Vous êtes dans : Accueil > Actualités > E-Santé > Entretien : « Oui, je vois un psy... sur Skype »

Entretien : « Oui, je vois un psy... sur Skype »

le 17 novembre 2017

Depuis six ans, la psychanalyste Fabienne Kraemer consulte par Skype, une idée novatrice devenue très répandue. Elle raconte.

Sous le nom des utilisateurs de Skype figure en principe la mention Absent, Connecté ou Déconnecté. Fabienne Kraemer a ajouté: «Psychothérapies individuelles ou en couple par Skype. Auteure et psychanalyste.» Comme une carte de visite. C’est que la praticienne a fermé son cabinet parisien il y a six ans pour se lancer dans l’e-thérapie. Collier de perles et petit pull gris, livres et cadres en arrière-plan, elle tire le bilan via sa webcam.

Pourquoi vous êtes-vous lancée dans l’analyse via Skype?

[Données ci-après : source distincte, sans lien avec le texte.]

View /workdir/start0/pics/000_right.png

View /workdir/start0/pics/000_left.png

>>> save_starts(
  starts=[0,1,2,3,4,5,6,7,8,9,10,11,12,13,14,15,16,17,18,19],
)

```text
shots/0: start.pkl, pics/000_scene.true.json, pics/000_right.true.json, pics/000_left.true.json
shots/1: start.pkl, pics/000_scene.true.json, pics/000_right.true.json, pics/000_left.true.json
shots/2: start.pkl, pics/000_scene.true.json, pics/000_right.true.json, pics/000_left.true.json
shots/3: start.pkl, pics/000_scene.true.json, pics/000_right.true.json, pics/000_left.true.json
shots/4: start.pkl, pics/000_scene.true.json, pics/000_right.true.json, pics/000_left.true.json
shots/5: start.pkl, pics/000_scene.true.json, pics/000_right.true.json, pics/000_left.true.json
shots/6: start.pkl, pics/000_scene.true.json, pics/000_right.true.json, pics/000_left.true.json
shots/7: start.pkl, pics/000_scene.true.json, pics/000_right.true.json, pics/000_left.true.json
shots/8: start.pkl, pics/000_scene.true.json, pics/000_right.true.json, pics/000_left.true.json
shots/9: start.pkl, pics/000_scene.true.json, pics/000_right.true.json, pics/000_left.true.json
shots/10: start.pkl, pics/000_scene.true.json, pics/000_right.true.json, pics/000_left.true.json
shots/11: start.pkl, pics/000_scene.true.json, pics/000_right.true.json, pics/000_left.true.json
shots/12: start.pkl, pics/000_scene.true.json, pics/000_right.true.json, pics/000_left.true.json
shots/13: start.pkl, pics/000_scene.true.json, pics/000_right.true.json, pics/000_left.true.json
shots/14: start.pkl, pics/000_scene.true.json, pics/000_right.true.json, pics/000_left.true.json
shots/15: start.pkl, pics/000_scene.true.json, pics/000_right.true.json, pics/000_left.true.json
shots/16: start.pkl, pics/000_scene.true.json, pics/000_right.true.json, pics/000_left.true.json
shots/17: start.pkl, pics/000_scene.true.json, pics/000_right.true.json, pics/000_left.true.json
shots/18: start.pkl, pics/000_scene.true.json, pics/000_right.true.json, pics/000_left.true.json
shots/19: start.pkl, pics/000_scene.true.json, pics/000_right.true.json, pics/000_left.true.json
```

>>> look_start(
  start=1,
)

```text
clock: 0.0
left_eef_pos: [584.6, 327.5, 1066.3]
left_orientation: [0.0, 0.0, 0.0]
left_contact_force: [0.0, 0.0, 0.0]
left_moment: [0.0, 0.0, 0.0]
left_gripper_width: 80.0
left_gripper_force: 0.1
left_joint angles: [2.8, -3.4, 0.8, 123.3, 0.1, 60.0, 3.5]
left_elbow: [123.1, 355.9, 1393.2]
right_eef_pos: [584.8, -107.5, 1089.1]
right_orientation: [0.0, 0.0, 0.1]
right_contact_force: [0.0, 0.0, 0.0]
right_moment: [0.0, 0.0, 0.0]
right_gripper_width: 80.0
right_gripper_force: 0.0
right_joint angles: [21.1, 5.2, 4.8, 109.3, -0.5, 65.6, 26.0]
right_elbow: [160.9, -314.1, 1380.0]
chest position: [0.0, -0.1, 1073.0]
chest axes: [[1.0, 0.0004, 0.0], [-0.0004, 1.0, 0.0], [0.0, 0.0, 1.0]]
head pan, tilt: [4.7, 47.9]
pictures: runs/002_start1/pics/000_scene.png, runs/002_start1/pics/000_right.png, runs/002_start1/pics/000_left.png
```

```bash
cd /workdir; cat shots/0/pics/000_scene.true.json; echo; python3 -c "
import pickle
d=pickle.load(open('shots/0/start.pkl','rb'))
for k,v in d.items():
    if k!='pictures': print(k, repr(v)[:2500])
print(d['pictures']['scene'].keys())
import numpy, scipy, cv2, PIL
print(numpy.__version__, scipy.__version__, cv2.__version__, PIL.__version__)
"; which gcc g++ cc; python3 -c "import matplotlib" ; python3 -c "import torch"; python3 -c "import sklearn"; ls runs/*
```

Par amour. J’ai rencontré mon conjoint qui travaillait alors en Irlande. J’avais un cabinet boulevard Saint-Germain, aucun désir de quitter mes patients et l’âge où l’on n’a pas envie de passer à côté d’une histoire. J’ai toujours été un peu geek; j’ai proposé à mes patients de poursuivre par Skype. Tous m’ont suivie, sauf un.

Comment avez-vous vécu cela?

Je trouve cela super intéressant car le métier de psy nous fige dans un lieu, c’est un peu sclérosant. A Paris, 99% de ma clientèle venait de trente minutes à la ronde. Cela impliquait une sorte de profil type. Aujourd’hui, j’ai des patients au Tadjikistan, en Birmanie, à Genève, à Zurich, à Miami ou à Singapour. C’est riche et cela me permet une grande mobilité. Je consulte depuis Arles et Paris, parfois depuis chez ma mère. Je pourrais envisager de partir vivre ailleurs. En revanche, il y a toujours une bibliothèque derrière de moi car il est important qu’il y ait un cadre fixe dans une thérapie.

Quid de la thérapie en elle-même?

Il a fallu adapter la pratique au médium. Il est très difficile de rester silencieux par exemple; les gens ont l’impression que vous n’êtes plus là. Mais la plus grande différence est que je ne peux plus prendre mes patients dans les bras ou leur poser une main sur l’épaule lorsqu’ils s’écroulent. Je le faisais rarement mais cela manque parfois. Je dois être beaucoup plus soutenante par la parole. A l’inverse, il y a plein d’ouvertures que je n’avais pas auparavant. Je vais à domicile, je surprends des moments de vie et cela peut aider dans une thérapie. Nous travaillons aussi à partir de photos qu’ils m’envoient par Skype ou mail.